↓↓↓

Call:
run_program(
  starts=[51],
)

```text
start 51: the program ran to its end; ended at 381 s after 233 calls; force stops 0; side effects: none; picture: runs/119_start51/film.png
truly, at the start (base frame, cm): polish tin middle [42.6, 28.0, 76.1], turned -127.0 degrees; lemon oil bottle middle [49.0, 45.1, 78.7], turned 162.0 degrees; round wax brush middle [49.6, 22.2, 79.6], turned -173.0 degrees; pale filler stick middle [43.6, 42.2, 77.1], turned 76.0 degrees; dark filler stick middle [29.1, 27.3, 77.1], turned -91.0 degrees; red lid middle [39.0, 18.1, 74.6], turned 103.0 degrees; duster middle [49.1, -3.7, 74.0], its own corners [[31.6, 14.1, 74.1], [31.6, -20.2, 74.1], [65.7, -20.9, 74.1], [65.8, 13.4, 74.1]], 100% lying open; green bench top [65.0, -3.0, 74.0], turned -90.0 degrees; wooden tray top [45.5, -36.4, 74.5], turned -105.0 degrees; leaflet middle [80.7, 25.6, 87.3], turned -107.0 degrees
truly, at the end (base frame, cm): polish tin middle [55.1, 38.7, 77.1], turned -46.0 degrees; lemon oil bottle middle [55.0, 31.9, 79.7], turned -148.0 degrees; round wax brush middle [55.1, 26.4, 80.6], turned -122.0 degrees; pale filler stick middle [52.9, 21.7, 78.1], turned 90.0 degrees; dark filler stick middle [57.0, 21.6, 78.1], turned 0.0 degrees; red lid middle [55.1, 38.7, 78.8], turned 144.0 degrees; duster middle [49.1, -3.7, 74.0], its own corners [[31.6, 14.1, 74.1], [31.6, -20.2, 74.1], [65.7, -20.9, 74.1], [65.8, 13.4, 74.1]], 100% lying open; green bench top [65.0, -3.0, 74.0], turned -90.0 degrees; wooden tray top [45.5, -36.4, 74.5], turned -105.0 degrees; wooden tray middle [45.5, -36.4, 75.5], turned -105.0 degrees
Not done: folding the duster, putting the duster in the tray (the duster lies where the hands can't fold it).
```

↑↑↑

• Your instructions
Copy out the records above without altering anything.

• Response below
Call:
run_program(
  starts=[51],
)

```text
start 51: the program ran to its end; ended at 381 s after 233 calls; force stops 0; side effects: none; picture: runs/119_start51/film.png
truly, at the start (base frame, cm): polish tin middle [42.6, 28.0, 76.1], turned -127.0 degrees; lemon oil bottle middle [49.0, 45.1, 78.7], turned 162.0 degrees; round wax brush middle [49.6, 22.2, 79.6], turned -173.0 degrees; pale filler stick middle [43.6, 42.2, 77.1], turned 76.0 degrees; dark filler stick middle [29.1, 27.3, 77.1], turned -91.0 degrees; red lid middle [39.0, 18.1, 74.6], turned 103.0 degrees; duster middle [49.1, -3.7, 74.0], its own corners [[31.6, 14.1, 74.1], [31.6, -20.2, 74.1], [65.7, -20.9, 74.1], [65.8, 13.4, 74.1]], 100% lying open; green bench top [65.0, -3.0, 74.0], turned -90.0 degrees; wooden tray top [45.5, -36.4, 74.5], turned -105.0 degrees; leaflet middle [80.7, 25.6, 87.3], turned -107.0 degrees
truly, at the end (base frame, cm): polish tin middle [55.1, 38.7, 77.1], turned -46.0 degrees; lemon oil bottle middle [55.0, 31.9, 79.7], turned -148.0 degrees; round wax brush middle [55.1, 26.4, 80.6], turned -122.0 degrees; pale filler stick middle [52.9, 21.7, 78.1], turned 90.0 degrees; dark filler stick middle [57.0, 21.6, 78.1], turned 0.0 degrees; red lid middle [55.1, 38.7, 78.8], turned 144.0 degrees; duster middle [49.1, -3.7, 74.0], its own corners [[31.6, 14.1, 74.1], [31.6, -20.2, 74.1], [65.7, -20.9, 74.1], [65.8, 13.4, 74.1]], 100% lying open; green bench top [65.0, -3.0, 74.0], turned -90.0 degrees; wooden tray top [45.5, -36.4, 74.5], turned -105.0 degrees; wooden tray middle [45.5, -36.4, 75.5], turned -105.0 degrees
Not done: folding the duster, putting the duster in the tray (the duster lies where the hands can't fold it).
```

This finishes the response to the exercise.